CHAPTER 17Web3 and the Metaverse
The internet has gone through a few different stages in its development since reaching mainstream markets in the 1990s. It started with simple web pages that displayed text, photos, and sometimes videos. Designing web pages required some level of technical skill, but it was something that anyone could try. This is how the internet was for over a decade, with a small number of highly skilled content creators and a much larger number of internet consumers. Researchers will often call this the “Web 1.0” era of the internet. Over the years, it slowly became easier to create content online. Social media platforms like MySpace, Facebook, Twitter, and YouTube allowed anyone to distribute their own content on the internet, even if they didn't know how to code or build a website. Around the time these platforms were rising to prominence, there was a series of tech conferences called the Web 2.0 Summits, which were hosted by the tech publisher O'Reilly Media.
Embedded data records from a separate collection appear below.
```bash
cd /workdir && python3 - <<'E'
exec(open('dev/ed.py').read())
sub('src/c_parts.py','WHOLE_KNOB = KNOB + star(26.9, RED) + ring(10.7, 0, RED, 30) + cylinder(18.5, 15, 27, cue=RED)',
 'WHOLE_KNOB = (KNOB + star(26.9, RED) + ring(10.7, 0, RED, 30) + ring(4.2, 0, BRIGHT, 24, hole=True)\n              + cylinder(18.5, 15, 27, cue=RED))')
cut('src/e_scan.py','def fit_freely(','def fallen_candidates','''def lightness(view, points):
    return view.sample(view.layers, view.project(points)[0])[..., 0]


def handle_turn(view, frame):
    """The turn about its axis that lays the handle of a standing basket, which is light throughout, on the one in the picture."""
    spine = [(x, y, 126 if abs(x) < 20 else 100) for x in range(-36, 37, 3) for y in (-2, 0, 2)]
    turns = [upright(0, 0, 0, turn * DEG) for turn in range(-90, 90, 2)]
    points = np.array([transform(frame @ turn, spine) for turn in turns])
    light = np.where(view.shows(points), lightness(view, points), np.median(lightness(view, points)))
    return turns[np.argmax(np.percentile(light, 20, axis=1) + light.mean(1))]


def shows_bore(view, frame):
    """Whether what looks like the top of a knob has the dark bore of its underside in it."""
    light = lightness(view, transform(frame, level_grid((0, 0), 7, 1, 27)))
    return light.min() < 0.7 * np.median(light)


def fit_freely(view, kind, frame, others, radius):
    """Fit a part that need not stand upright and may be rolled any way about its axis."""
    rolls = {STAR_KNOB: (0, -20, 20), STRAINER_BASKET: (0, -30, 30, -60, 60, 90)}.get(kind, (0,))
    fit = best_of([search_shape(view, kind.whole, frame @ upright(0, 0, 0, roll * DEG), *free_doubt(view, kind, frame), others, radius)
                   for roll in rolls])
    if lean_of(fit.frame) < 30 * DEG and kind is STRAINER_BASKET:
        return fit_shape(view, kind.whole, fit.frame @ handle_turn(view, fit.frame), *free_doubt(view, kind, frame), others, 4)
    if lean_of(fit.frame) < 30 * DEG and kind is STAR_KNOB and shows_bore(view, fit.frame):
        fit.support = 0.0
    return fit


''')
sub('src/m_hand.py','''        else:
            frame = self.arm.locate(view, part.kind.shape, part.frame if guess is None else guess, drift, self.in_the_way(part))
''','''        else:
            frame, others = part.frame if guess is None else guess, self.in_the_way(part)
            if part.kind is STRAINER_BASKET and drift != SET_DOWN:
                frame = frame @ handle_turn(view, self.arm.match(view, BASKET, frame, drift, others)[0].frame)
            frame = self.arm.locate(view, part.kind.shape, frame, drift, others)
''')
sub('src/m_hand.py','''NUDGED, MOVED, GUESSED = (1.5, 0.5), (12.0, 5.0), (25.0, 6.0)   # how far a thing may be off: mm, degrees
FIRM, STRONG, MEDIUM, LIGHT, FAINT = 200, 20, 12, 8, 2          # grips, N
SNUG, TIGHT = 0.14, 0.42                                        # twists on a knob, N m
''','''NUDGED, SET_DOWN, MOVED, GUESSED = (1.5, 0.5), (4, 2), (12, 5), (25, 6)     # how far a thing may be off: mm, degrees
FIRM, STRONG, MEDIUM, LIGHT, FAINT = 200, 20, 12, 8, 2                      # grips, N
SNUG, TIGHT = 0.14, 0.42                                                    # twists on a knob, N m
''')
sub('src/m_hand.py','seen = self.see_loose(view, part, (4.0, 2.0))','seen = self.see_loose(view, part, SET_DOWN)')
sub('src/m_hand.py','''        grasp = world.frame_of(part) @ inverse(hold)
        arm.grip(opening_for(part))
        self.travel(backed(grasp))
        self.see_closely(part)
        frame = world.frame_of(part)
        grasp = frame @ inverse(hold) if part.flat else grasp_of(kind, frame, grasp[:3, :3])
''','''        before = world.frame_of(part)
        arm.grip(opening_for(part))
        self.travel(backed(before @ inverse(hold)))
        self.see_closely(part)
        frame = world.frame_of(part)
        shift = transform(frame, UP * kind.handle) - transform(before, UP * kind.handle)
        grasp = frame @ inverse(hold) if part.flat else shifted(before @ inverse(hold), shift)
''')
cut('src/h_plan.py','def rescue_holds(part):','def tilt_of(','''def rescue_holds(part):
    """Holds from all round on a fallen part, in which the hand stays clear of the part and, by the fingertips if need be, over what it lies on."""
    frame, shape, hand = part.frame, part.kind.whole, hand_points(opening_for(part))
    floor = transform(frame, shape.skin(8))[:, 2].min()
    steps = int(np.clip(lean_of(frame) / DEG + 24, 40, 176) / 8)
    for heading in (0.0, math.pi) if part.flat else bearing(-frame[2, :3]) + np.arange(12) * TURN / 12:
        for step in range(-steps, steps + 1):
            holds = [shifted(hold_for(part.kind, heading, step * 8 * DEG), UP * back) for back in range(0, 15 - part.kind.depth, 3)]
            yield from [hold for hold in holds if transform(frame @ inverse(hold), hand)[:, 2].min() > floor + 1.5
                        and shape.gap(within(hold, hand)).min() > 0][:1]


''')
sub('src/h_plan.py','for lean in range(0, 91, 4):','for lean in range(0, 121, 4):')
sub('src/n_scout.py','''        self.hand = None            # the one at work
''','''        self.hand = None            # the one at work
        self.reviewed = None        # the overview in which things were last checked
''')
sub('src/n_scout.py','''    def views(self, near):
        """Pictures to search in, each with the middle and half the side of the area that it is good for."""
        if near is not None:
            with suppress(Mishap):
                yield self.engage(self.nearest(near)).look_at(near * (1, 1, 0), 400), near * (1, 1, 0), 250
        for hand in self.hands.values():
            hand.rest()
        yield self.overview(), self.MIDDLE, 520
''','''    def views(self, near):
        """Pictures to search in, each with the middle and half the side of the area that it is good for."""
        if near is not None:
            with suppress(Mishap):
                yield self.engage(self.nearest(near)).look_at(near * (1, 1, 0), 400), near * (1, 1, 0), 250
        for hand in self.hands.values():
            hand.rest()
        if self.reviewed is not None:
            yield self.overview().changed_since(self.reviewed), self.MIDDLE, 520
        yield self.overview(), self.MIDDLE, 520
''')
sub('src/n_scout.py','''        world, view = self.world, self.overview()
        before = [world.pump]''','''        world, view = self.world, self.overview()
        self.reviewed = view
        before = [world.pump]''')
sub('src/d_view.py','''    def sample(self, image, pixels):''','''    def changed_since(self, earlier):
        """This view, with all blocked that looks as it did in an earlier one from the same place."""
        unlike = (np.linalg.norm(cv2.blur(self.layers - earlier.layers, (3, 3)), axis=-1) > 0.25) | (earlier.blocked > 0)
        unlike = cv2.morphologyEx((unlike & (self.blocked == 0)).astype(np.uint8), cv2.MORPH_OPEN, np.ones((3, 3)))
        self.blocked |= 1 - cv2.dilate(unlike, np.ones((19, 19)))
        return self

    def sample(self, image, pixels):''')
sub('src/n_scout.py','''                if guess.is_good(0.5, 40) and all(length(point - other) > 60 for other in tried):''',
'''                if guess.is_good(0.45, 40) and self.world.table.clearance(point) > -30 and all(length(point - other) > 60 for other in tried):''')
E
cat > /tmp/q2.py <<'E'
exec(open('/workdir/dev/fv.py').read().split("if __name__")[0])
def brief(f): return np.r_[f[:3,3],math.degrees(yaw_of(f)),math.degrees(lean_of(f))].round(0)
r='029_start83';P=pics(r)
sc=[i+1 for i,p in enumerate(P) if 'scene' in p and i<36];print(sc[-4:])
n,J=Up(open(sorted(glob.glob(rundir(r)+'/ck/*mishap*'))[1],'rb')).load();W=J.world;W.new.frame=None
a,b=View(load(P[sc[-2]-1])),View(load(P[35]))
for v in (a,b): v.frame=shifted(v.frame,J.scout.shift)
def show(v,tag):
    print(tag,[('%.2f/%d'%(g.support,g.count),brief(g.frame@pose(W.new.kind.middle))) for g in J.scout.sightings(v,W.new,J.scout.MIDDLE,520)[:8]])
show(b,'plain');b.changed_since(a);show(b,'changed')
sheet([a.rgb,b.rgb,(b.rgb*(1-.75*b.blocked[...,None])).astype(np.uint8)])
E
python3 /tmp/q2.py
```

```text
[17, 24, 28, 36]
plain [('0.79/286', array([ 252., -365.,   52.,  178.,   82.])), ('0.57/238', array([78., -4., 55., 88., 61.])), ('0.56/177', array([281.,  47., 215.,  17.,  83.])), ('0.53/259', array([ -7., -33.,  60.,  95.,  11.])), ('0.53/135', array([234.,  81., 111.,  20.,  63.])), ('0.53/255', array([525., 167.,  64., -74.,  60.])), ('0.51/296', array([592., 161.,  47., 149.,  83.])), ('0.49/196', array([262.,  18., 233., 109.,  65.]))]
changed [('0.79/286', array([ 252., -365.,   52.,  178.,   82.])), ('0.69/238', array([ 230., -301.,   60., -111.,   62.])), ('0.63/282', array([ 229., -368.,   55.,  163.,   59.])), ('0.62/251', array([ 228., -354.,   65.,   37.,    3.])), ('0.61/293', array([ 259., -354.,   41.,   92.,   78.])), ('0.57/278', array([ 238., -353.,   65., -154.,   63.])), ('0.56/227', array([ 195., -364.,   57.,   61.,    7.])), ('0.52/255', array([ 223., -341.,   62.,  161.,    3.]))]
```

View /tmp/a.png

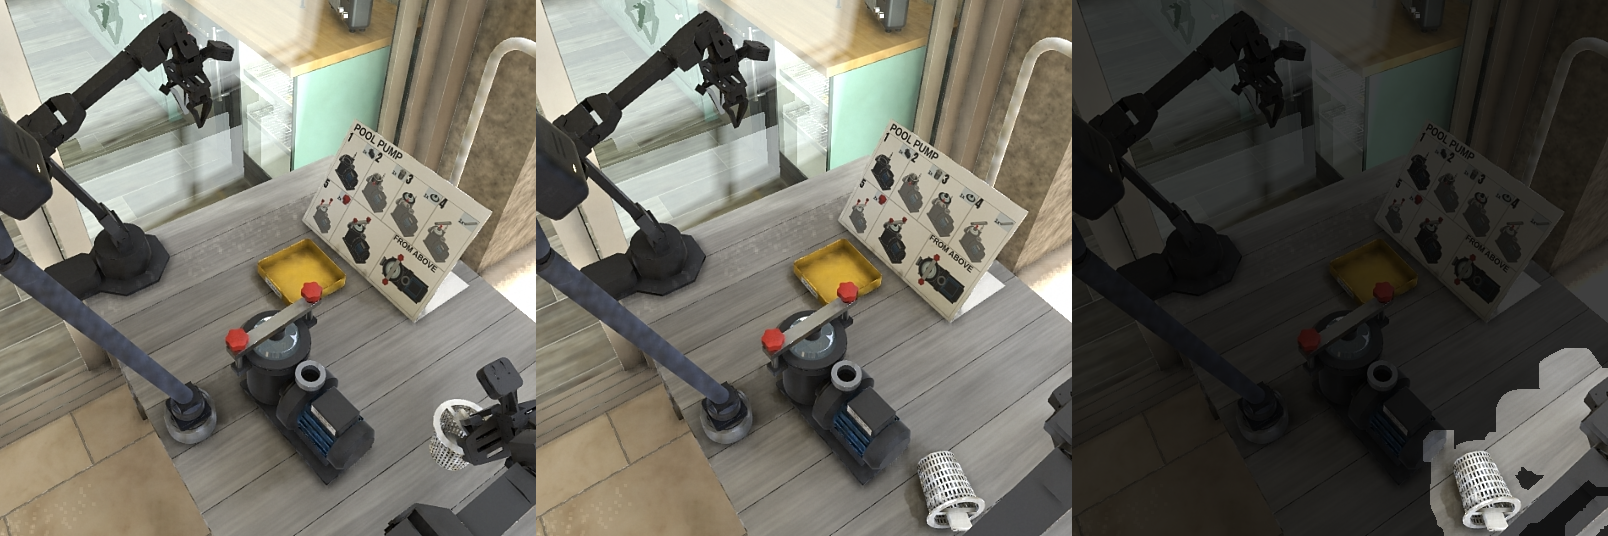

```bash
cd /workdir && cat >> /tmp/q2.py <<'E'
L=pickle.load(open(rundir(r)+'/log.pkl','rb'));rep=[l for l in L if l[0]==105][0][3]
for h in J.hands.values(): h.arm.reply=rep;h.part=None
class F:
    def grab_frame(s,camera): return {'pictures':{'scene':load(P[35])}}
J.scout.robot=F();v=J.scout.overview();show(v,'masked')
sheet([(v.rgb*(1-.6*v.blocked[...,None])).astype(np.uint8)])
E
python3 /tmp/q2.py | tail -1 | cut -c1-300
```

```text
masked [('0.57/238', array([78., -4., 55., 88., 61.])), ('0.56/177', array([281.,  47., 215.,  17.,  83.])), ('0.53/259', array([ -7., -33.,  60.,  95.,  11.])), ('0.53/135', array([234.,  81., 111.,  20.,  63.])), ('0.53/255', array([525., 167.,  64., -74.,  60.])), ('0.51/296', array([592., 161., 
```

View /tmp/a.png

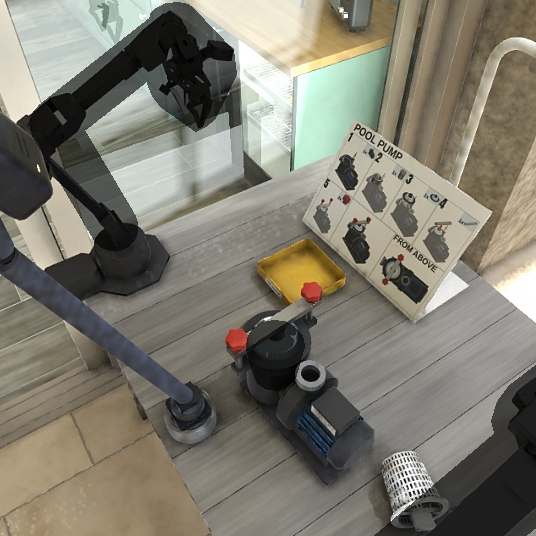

These summits and the Web 2.0 branding were intended to illustrate how the internet was going through an important transformation.1
The term “Web 2.0” was first coined in 1999 by the author and programmer Darcy DiNucci, but it didn't really catch on until the first O'Reilly Web 2.0 Summit in 2004. After the first summit, “Web 2.0” quickly caught on as a popular way to describe the new social media era of the internet. Soon enough social media was just a regular part of life and it no longer needed ...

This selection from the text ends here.